Abstract

Negligence of environmental flow (e-flow) has severe adverse impacts on wetlands. Additionally, hydrological droughts, compounded by mismanagement of available water resources and anthropogenic activities, lead to water shortage and degrade wetland ecosystem. However, in dealing with reservoir operation/re-operation, a few studies have addressed inflow uncertainty and hydrological drought state to improve the monthly operation performance of an upstream reservoir in coordination with downstream wetland needs. Hence, the study objective is to adopt a linear/nonlinear reservoir operation rule to hydrological drought states and e-flow requirements. So, first, the soil and water assessment (SWAT) model is applied to simulate the natural daily flow regime by eliminating human impacts. Then, using the Tennant e-flow scheme, the intra/inter-annual variability of e-flow and the degree of alteration of the flow are measured. Afterward, using the Standardized Hydrological Drought Index (SHDI), the drought/wet severity and duration are determined. A linear/nonlinear simulation model adopted for the presentation of reservoir policies and the non-dominated sorting genetic algorithm-II (NSGA-II) was employed to determine the optimal monthly operation of the upstream reservoir.

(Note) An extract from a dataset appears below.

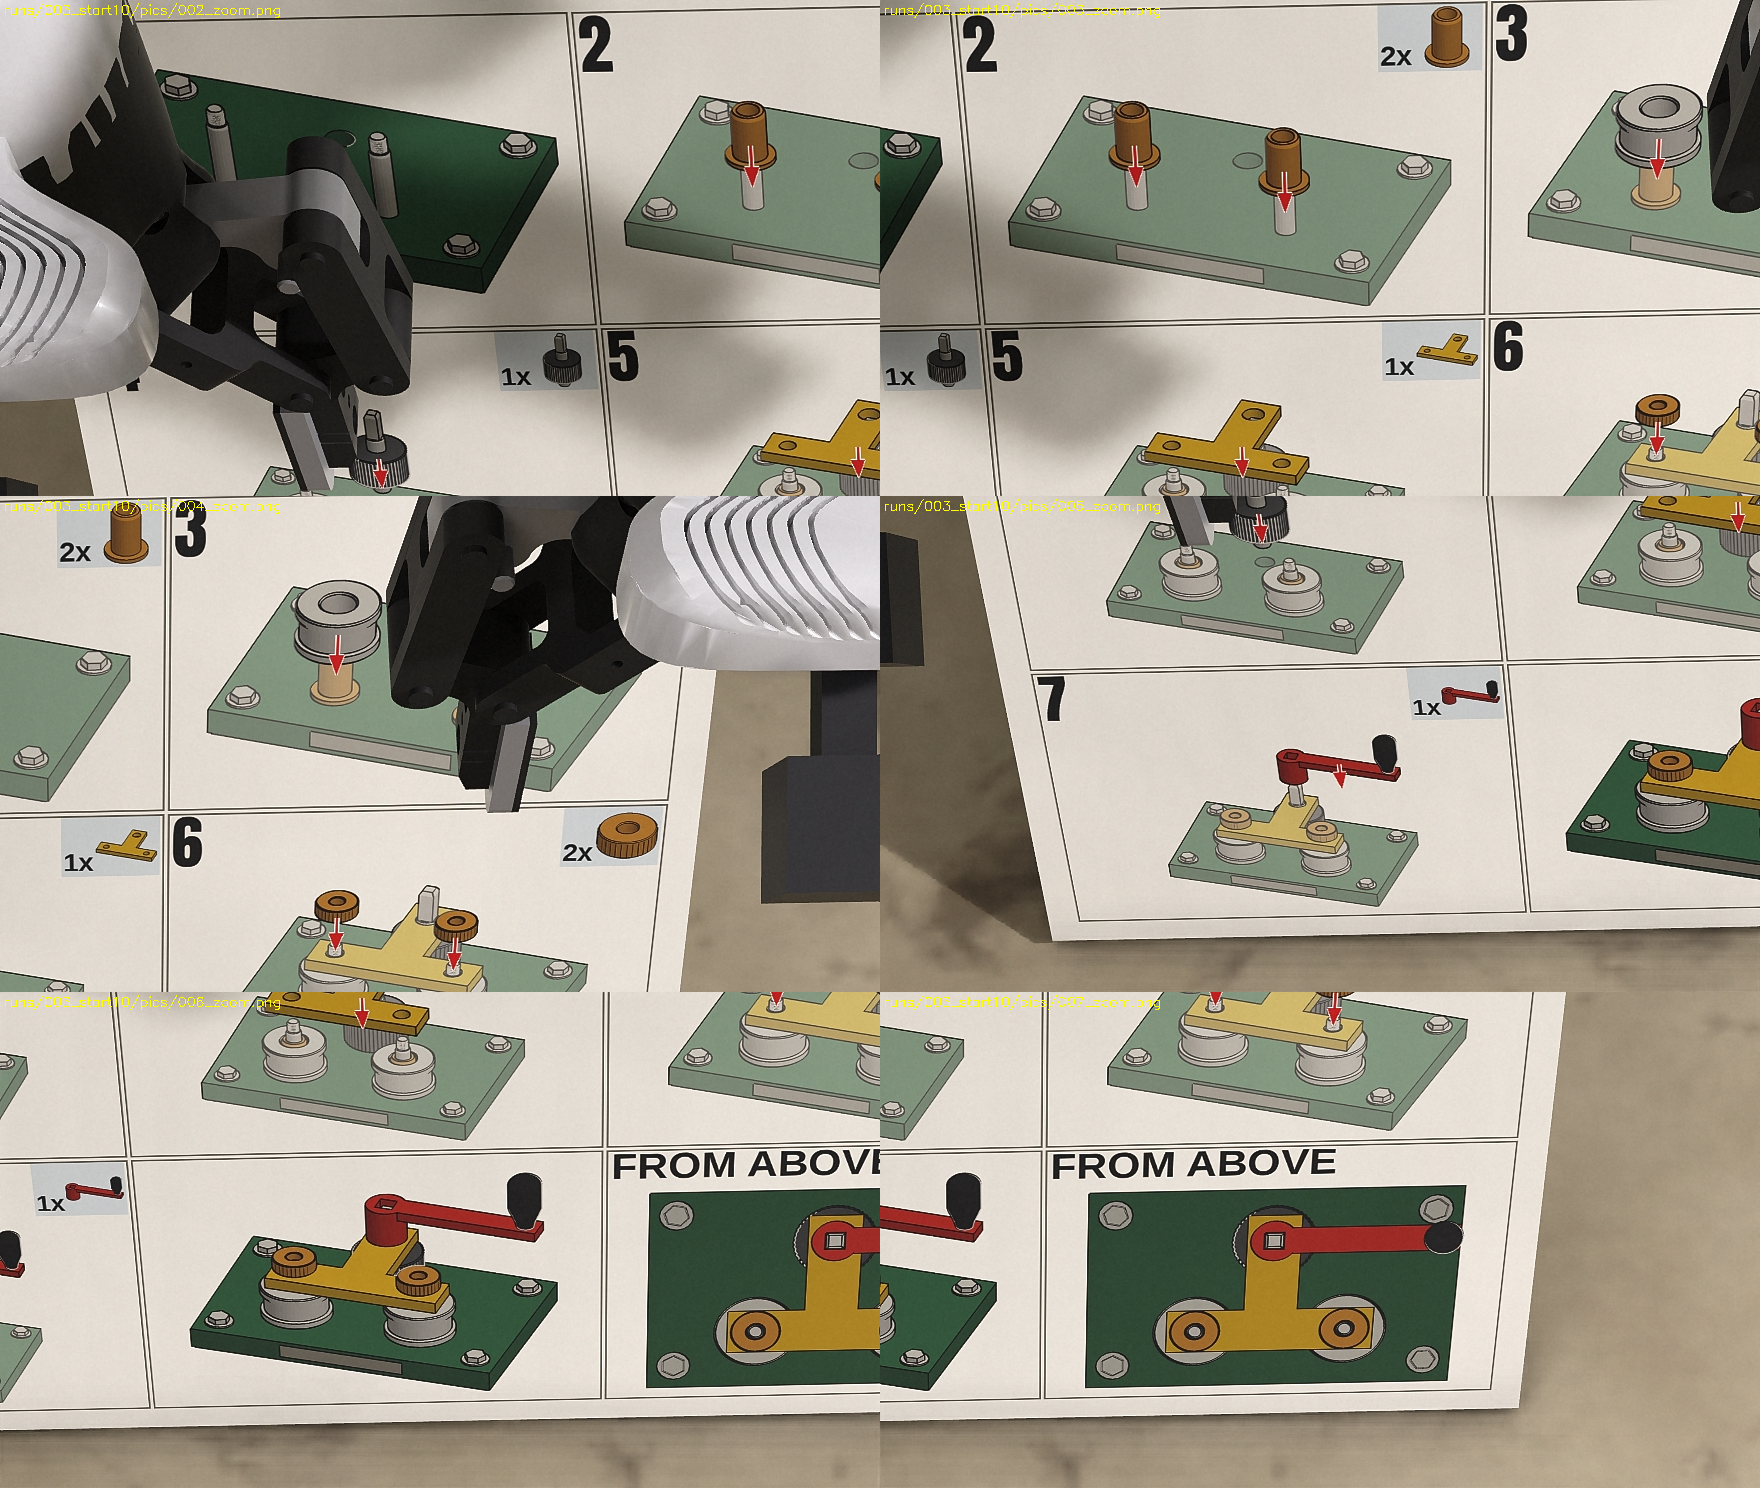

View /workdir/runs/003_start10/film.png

The simulated operation policies correspond to each hydrological drought state were evaluated with reliability, resilience, vulnerability, and water-deficit indices. Results indicated that incorporation of hydrological drought state could improve the overall system reliability by 23% over simply enforcing the monthly variable-parameter nonlinear decision rules. Also, the proposed methodology simultaneously maximized the downstream allocated water and e-flow of the terminal wetland. It also implicitly minimized the change in extreme flow metrics that are known to benefit ecosystem diversity. The proposed framework supports reservoir re-operation in regions subject to challenges in supplying water to different sectors while maintaining e-flow during drought periods.